I am not in a complete ebook paradise, however. Recently, I finished Mistborn by Brandon Sanderson. I went online, intending to buy digital copies of the next two books. Unfortunately, the ebook price is the same as the paperback. I find this perplexing. An ebook should be cheaper. Why? Because I don’t have all the rights with an ebook that I do with a regular book. The ebook is going to be encumbered with all this DRM, and it is going to be illegal for me to give it away. I was reluctant to pay the paperback price without having a paperback in hand, so I went to my local Borders and bought the next two books at a steep store-closing discount. I would have much preferred to buy it digitally, but I think in exchange for not having the rights that I have with the physical copy, I ought to get a decent discount. Pricing it the same as the paperback just annoys me.

But that seems to be the future of ebooks as more and more publishers are moving to what’s called Agency pricing. That’s where the publisher can set the price. This, I think, is only going to slow down the growth of ebooks. Is this the intention? I don’t know. Some publishers just seem to be fighting the inevitable. The public loves ebooks. They want ebooks. And I don’t think these artificial pricing structures are going to hold up. I’m just glad I was able to buy Stieg Larsson’s Millennium Trilogy before his publisher instituted Agency pricing.

Have you tried ebooks yet? I love reading on both my Nook and my iPod Touch. My Touch, especially is nice to read at night when my husband is trying to sleep. (And I still love that iFlow app!) If you have not tried ebooks yet, do you think you ever will? Are you just waiting for the readers to become really cheap (we’re getting there!) or do you just think you’ll always prefer real books?

25 Thoughts to “Changes in my Book-Saving Habit”

  1. Never thought I’d like e-books, but I was wrong. Change is hard, but I’ve now embraced e-books wholeheartedly!! I really like being able to have dozens of books at my fingertips in one light (lighter than a paperback) device! 🙂

  2. I JUST got a Kindle like a week ago, and I’ve been reading the final Steven Erikson Malazan book THE CRIPPLED GOD on it. I am a total bibliophile and love the physical aspect of books, pages, smell, feel, spines ect…

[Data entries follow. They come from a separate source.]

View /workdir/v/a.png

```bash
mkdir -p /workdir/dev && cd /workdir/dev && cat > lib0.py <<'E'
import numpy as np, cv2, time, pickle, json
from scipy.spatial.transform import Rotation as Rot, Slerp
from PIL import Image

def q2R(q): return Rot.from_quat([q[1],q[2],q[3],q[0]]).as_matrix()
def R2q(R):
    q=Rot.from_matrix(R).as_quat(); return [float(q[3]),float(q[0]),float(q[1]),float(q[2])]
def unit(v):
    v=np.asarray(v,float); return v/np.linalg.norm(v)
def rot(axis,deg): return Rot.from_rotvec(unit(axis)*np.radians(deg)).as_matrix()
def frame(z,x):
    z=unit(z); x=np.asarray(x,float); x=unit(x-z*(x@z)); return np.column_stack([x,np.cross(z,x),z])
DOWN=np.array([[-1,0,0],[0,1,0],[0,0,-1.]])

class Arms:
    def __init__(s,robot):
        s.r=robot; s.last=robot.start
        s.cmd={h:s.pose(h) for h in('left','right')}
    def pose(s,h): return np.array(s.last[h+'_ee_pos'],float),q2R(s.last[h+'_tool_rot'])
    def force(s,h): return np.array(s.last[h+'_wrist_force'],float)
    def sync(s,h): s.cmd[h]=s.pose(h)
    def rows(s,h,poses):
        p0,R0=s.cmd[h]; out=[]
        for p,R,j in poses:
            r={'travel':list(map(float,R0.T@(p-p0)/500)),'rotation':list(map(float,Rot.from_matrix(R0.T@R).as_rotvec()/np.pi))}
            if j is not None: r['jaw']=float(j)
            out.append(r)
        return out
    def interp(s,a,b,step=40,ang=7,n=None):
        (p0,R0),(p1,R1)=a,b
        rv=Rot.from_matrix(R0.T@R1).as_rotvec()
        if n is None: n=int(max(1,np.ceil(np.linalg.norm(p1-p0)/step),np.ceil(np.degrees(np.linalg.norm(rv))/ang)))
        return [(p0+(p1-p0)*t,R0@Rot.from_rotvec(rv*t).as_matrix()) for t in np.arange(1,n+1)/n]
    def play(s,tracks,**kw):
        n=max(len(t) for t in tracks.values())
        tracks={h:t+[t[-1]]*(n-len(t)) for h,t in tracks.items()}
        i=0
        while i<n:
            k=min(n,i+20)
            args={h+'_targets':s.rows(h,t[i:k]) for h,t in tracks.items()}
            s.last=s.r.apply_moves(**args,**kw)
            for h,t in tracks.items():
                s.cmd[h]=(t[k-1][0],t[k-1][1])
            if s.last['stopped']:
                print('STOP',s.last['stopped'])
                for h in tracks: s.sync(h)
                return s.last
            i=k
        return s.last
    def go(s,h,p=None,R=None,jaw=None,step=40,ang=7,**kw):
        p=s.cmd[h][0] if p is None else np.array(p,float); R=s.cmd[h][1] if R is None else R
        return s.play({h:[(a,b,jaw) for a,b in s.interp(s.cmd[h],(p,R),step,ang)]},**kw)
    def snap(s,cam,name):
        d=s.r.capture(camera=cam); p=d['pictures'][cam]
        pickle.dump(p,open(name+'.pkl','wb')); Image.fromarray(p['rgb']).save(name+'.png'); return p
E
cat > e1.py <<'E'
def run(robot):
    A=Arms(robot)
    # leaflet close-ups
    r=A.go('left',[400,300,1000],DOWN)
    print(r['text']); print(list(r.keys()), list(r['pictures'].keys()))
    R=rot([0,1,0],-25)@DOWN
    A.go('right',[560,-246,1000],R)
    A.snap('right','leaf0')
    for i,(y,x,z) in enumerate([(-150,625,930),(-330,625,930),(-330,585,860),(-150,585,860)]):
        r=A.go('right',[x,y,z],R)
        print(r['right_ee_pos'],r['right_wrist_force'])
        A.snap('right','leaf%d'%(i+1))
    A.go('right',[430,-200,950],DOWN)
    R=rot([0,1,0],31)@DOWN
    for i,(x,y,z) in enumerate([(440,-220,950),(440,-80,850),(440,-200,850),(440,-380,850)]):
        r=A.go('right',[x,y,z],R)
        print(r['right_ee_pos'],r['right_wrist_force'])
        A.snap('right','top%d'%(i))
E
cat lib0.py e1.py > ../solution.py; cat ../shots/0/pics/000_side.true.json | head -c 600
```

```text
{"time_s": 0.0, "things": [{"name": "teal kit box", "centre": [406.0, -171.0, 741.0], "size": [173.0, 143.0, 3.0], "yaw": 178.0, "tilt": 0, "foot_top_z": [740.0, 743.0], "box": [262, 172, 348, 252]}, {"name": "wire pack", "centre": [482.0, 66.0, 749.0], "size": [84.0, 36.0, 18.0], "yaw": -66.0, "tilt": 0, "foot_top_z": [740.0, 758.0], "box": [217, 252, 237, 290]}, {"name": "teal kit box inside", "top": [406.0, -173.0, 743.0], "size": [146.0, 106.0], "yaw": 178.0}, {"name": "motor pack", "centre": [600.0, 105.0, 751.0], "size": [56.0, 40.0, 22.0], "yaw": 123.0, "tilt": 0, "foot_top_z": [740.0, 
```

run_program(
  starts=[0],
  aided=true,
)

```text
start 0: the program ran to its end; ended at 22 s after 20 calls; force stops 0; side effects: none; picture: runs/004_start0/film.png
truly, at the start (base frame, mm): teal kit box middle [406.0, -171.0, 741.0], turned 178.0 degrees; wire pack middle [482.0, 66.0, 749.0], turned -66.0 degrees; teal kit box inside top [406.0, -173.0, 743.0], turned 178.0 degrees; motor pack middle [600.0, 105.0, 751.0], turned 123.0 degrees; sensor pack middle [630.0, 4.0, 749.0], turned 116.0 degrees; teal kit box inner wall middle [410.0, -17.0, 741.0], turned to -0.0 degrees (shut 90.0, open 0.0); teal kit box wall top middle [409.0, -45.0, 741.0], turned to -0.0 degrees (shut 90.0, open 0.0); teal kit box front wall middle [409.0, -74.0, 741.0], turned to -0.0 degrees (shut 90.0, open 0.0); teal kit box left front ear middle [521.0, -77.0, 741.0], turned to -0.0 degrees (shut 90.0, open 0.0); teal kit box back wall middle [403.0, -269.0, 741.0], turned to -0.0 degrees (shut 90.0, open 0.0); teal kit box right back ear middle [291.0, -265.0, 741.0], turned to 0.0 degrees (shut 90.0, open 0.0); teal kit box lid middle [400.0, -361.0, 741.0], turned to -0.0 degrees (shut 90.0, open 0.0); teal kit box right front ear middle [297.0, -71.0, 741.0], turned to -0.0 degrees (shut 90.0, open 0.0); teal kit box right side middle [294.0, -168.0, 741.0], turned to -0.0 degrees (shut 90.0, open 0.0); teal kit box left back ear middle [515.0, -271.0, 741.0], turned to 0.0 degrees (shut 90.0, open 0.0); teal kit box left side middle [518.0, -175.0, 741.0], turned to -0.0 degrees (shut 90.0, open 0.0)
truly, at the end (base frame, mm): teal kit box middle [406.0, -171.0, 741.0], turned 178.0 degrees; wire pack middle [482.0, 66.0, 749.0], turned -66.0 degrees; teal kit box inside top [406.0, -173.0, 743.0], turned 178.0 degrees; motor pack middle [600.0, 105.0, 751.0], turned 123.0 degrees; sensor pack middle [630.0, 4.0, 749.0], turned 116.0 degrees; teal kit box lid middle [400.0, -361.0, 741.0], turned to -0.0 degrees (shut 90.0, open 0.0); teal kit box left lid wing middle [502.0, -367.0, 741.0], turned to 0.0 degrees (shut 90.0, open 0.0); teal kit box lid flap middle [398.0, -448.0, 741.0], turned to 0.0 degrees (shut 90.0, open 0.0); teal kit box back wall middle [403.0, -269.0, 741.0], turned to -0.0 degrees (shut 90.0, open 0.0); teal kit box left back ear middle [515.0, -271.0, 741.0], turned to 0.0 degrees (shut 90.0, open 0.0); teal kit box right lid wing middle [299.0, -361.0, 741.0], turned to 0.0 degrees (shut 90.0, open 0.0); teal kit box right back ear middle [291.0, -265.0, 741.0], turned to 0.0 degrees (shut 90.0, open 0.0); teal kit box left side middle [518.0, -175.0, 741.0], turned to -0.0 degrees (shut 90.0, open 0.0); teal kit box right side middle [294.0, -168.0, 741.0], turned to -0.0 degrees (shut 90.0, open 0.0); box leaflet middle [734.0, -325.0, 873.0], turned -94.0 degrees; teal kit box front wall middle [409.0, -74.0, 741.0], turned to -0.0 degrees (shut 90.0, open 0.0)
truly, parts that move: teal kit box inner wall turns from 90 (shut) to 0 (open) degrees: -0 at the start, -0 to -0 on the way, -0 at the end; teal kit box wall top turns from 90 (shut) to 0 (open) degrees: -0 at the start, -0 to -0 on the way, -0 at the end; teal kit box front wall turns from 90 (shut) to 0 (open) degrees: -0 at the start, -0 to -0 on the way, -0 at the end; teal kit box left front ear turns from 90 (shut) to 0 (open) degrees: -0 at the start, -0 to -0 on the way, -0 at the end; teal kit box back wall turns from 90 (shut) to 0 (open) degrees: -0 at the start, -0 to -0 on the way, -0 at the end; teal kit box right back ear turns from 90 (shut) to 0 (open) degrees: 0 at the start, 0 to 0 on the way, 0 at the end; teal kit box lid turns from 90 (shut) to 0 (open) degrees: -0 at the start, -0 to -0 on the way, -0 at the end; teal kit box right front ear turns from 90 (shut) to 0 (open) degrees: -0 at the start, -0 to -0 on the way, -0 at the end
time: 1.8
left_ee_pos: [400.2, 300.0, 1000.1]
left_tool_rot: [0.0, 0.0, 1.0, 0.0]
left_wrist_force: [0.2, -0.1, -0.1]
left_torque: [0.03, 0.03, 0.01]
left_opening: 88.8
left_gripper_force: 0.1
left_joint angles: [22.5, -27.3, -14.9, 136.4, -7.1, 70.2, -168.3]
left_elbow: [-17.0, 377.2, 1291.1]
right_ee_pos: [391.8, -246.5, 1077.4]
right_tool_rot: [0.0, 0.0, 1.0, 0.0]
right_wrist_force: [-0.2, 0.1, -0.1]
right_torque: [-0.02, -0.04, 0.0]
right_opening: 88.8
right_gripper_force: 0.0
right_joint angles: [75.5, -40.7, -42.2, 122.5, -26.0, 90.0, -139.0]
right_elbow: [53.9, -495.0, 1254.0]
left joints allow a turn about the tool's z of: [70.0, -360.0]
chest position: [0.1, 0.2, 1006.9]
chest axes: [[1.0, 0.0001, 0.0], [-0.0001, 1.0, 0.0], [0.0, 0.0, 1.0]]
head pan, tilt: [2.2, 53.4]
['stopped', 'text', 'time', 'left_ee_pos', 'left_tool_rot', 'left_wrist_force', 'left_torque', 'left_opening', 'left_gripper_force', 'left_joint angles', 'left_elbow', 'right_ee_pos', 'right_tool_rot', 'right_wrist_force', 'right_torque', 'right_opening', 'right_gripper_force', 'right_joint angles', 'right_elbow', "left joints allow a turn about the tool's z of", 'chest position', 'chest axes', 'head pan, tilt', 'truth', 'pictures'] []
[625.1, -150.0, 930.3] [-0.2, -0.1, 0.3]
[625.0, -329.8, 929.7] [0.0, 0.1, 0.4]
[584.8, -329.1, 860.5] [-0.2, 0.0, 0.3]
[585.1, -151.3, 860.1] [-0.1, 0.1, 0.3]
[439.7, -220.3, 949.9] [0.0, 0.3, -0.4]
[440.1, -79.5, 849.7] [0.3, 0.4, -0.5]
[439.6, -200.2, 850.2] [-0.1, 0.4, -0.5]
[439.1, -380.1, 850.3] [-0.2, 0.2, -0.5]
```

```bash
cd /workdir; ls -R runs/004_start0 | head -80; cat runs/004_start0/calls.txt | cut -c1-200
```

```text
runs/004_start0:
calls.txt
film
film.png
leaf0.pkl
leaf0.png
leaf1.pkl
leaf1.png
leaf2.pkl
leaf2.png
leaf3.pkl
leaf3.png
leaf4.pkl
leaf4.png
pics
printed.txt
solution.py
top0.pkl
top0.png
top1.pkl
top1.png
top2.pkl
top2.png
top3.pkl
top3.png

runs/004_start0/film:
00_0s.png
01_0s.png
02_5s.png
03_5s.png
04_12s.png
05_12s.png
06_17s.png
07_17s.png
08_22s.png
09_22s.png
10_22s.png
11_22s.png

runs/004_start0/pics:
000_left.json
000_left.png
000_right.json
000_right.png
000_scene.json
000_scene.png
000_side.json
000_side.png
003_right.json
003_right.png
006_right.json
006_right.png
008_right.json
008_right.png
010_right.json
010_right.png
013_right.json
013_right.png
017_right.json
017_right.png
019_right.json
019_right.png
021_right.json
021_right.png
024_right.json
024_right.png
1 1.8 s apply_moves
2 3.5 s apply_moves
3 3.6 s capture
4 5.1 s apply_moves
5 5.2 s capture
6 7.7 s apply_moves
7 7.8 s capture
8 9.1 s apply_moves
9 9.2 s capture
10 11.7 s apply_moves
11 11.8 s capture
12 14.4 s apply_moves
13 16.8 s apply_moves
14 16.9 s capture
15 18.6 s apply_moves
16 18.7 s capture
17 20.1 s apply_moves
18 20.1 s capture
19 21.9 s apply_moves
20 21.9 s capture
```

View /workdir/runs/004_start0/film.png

    …but I flat out love my Kindle. I will buy a number of books on it no question.

    I think authors like Sanderson, Erikson (I also bought the HC copy of TCG) Butcher ect…will still get physical purchases from me, but I think probably more than half my books in the future will be eBooks.

    I still want to have a nice library when I have a house of my own, so I think the plan now is to buy books, REALLY good books to populate that library, and have the rest on Kindle.

    1. Interesting idea, to use your Kindle to figure out which books to buy for your keeper shelf. I’m sort of doing the same thing in reverse!

  3. Since getting my Kindle last year, I’ve bought more e-books than paper books. It’s so much easier to download a sample and then buy the book if I like what I read. E-ink is very pleasant to read, and I feel like I can read faster on the Kindle than on paper. Even if I don’t, I can tuck my Kindle in my purse and bring it wherever I go, so I can sneak in extra reading time.

    1. I’ve definitely bought more ebooks. They feel easier to buy, somehow, but only when they are less expensive then the paperback or hardcover in question.

  4. I don’t think I’ll ever completely give up paper but since getting my nook I do check availability in ebook first. And I won’t ever pay more for an ebook than paper.

  5. Julie, I was just like you, not a year ago!

    Sherri, I’m totally with you on the price thing.

  6. Deborah Blake

    I still don’t have an ereader, although seeing my brother in-law’s color one when we flew out to CA in February came close to changing my mind. I may end up with a tablet instead… Although I am looking at the ipod Touch, too. Do you have any problem reading on the tiny screen?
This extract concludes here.